HONG KONG, Feb 3(Reuters Breakingviews) – Exit bombastic Chinese foreign ministry spokesperson Zhao Lijian, relentless critic of U.S. policy, who was transferred to a quieter job in January. Enter a literal ball of hot air in the form of a Chinese spy balloon that the United States military is tracking in its home skies.

The balloon’s brazen appearance augurs ill for Secretary of State Antony Blinken’s expected visit to Beijing next week. It also may sabotage investors’ hopes that warming signals from Beijing, including conciliatory language in state media, are the beginning of a deeper change in tack by a government that has cultivated anti-Americanism at the expense of a roughly $600 billion bilateral trade relationship.

Overall U.S. imports from China remain well below the pre-trade war trend, per an analysis by the Peterson Institute for International Economics. Rhodium Group data shows American direct investment has been cooling for years, hitting a low of $8.7 billion in 2020, down from a peak of $21 billion in 2008. Tit-for-tat sanctions and protectionist measures are complicating decision-making for technology companies and their bankers, spilling over into Europe and the rest of Asia.

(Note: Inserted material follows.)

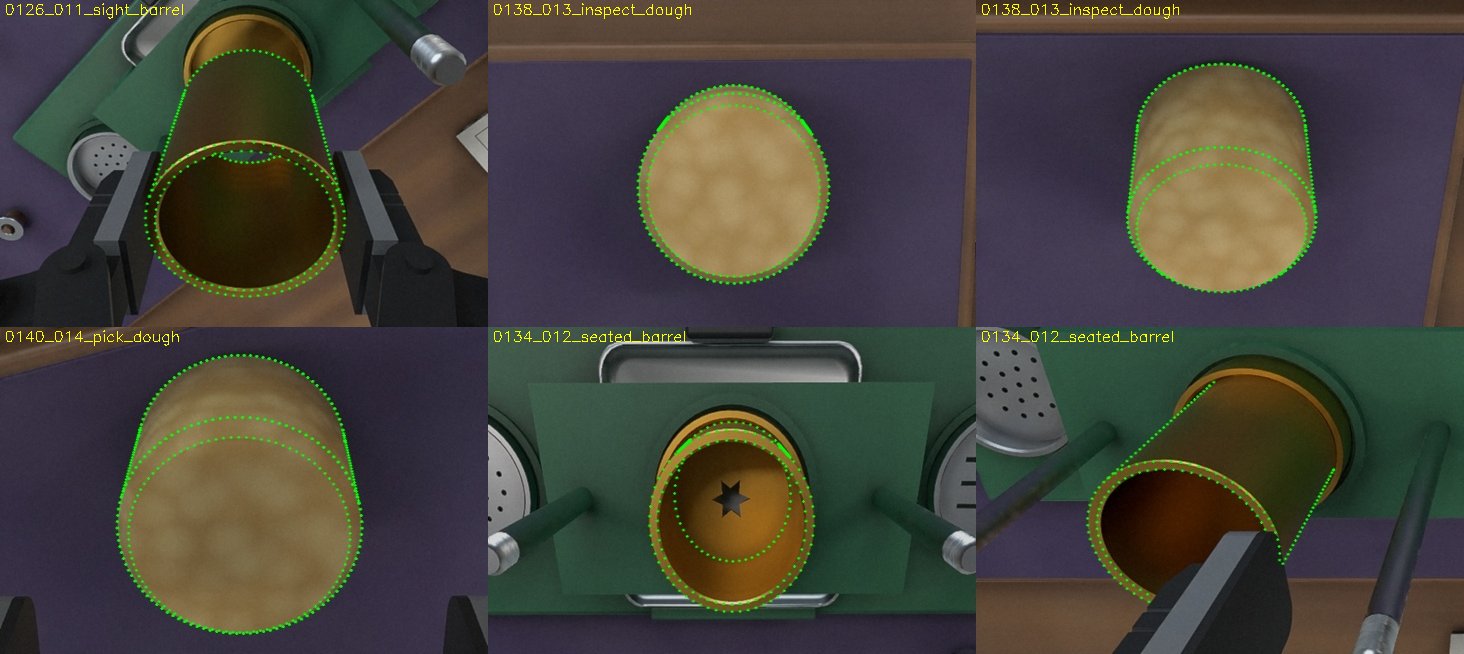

However, it is important to put the balloon in the context of Beijing’s habitual good cop, bad cop negotiating routine. In intelligence terms, both countries spy on each other using satellites and aircraft. Proximity is the biggest risk, as with the collision between a U.S. EP-3 airplane and a Chinese fighter jet in 2001. That resulted in the death of the Chinese pilot and a major diplomatic incident. This balloon may mark an escalation, but then so was then-House Speaker Nancy Pelosi’s visit last year to Taiwan, which China claims as its own.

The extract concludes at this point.